Capital One Financial was a top contributor to performance during the quarter. There is now an increased likelihood its proposed $35 billion acquisition of Discover Financial Services will close in 2025. The deal, designed to create the largest credit card issuer in the U.S., initially faced scrutiny from the Biden-Harris administration due to antitrust concerns. However, Donald Trump’s election victory raised expectations for a more favorable regulatory environment under the new administration. If completed, the acquisition would make Capital One the sixth-largest bank and the second-largest credit card issuer by purchase volume in the U.S. Gaining Discover’s network—which is as widely accepted domestically as Visa, Mastercard and American Express—would enhance Capital One’s ability to streamline operations and capture greater value across a larger customer base as consumers increasingly shift from cash to digital payments.
Recent Portfolio Activity
Buys | Sells |
---|---|
None | None |
Consistent with our long-term horizon and low turnover, there were no new purchases or sales completed during the quarter.
Conclusion
While our absolute returns in 2024 were in line with long-term averages, our portfolio’s relative performance was disappointing. Despite this, we remain confident in our time-tested investment process which has a longer-term orientation. By definition, value investors often seek to invest in companies that are not “in vogue” with investors. As a result, we believe our quality oriented approach to intrinsic value investing is best measured over a full market cycle, which we define as three to five years. While the market in 2024 was largely driven by narrowly focused investment themes, we remain confident that, over the long term, stock prices will track business fundamentals.
The opinions expressed herein are those of Aristotle Capital Management, LLC (Aristotle Capital) and are subject to change without notice. Past performance is not a guarantee or indicator of future results. This material is not financial advice or an offer to purchase or sell any product. You should not assume that any of the securities transactions, sectors or holdings discussed in this report were or will be profitable, or that recommendations Aristotle Capital makes in the future will be profitable or equal the performance of the securities listed in this report. The portfolio characteristics shown relate to the Aristotle Value Equity strategy. Not every client’s account will have these characteristics. Aristotle Capital reserves the right to modify its current investment strategies and techniques based on changing market dynamics or client needs. There is no assurance that any securities discussed herein will remain in an account’s portfolio at the time you receive this report or that securities sold have not been repurchased. The securities discussed may not represent an account’s entire portfolio and, in the aggregate, may represent only a small percentage of an account’s portfolio holdings. The performance attribution presented is of a representative account from Aristotle Capital’s Value Equity Composite. The representative account is a discretionary client account which was chosen to most closely reflect the investment style of the strategy. The criteria used for representative account selection is based on the account’s period of time under management and its similarity of holdings in relation to the strategy. Recommendations made in the last 12 months are available upon request.
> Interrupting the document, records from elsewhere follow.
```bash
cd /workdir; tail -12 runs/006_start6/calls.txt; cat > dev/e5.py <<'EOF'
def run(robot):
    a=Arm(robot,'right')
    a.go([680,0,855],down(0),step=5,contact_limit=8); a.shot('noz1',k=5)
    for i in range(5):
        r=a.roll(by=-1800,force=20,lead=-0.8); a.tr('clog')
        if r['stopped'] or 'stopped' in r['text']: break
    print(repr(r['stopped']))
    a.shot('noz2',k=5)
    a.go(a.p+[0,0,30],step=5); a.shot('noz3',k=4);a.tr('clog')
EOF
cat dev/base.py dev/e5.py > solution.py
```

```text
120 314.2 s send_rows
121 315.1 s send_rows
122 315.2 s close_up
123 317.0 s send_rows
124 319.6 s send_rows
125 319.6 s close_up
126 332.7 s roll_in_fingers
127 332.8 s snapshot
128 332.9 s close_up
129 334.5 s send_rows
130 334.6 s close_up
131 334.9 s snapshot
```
Returns are presented gross and net of investment advisory fees and include the reinvestment of all income. Gross returns will be reduced by fees and other expenses that may be incurred in the management of the account. Net returns are presented net of actual investment advisory fees and after the deduction of all trading expenses.
All investments carry a certain degree of risk, including the possible loss of principal. Investments are also subject to political, market, currency and regulatory risks or economic developments. International investments involve special risks that may in particular cause a loss in principal, including currency fluctuation, lower liquidity, different accounting methods and economic and political systems, and higher transaction costs. These risks typically are greater in emerging markets. Securities of small‐ and medium‐sized companies tend to have a shorter history of operations, be more volatile and less liquid. Value stocks can perform differently from the market as a whole and other types of stocks.
The material is provided for informational and/or educational purposes only and is not intended to be and should not be construed as investment, legal or tax advice and/or a legal opinion. Investors should consult their financial and tax adviser before making investments. The opinions referenced are as of the date of publication, may be modified due to changes in the market or economic conditions, and may not necessarily come to pass. Information and data presented has been developed internally and/or obtained from sources believed to be reliable. Aristotle Capital does not guarantee the accuracy, adequacy or completeness of such information.
Aristotle Capital Management, LLC is an independent registered investment adviser under the Advisers Act of 1940, as amended. Registration does not imply a certain level of skill or training. More information about Aristotle Capital, including our investment strategies, fees and objectives, can be found in our ADV Part 2, which is available upon request. ACM-2501-28
Composite returns for all periods ended December 31, 2024 are preliminary pending final account reconciliation.
Past performance is not indicative of future results. The information provided should not be considered financial advice or a recommendation to purchase or sell any particular security or product. Performance results for periods greater than one year have been annualized. The Aristotle Value Equity strategy has an inception date of November 1, 2010; however, the strategy initially began at Mr. Gleicher’s predecessor firm in October 1997. A supplemental performance track record from January 1, 2001 through October 31, 2010 is provided above. The returns are based on two separate accounts and performance results are based on custodian data. During this time, Mr. Gleicher had primary responsibility for managing the two accounts, one account starting in November 2000 and the other December 2000.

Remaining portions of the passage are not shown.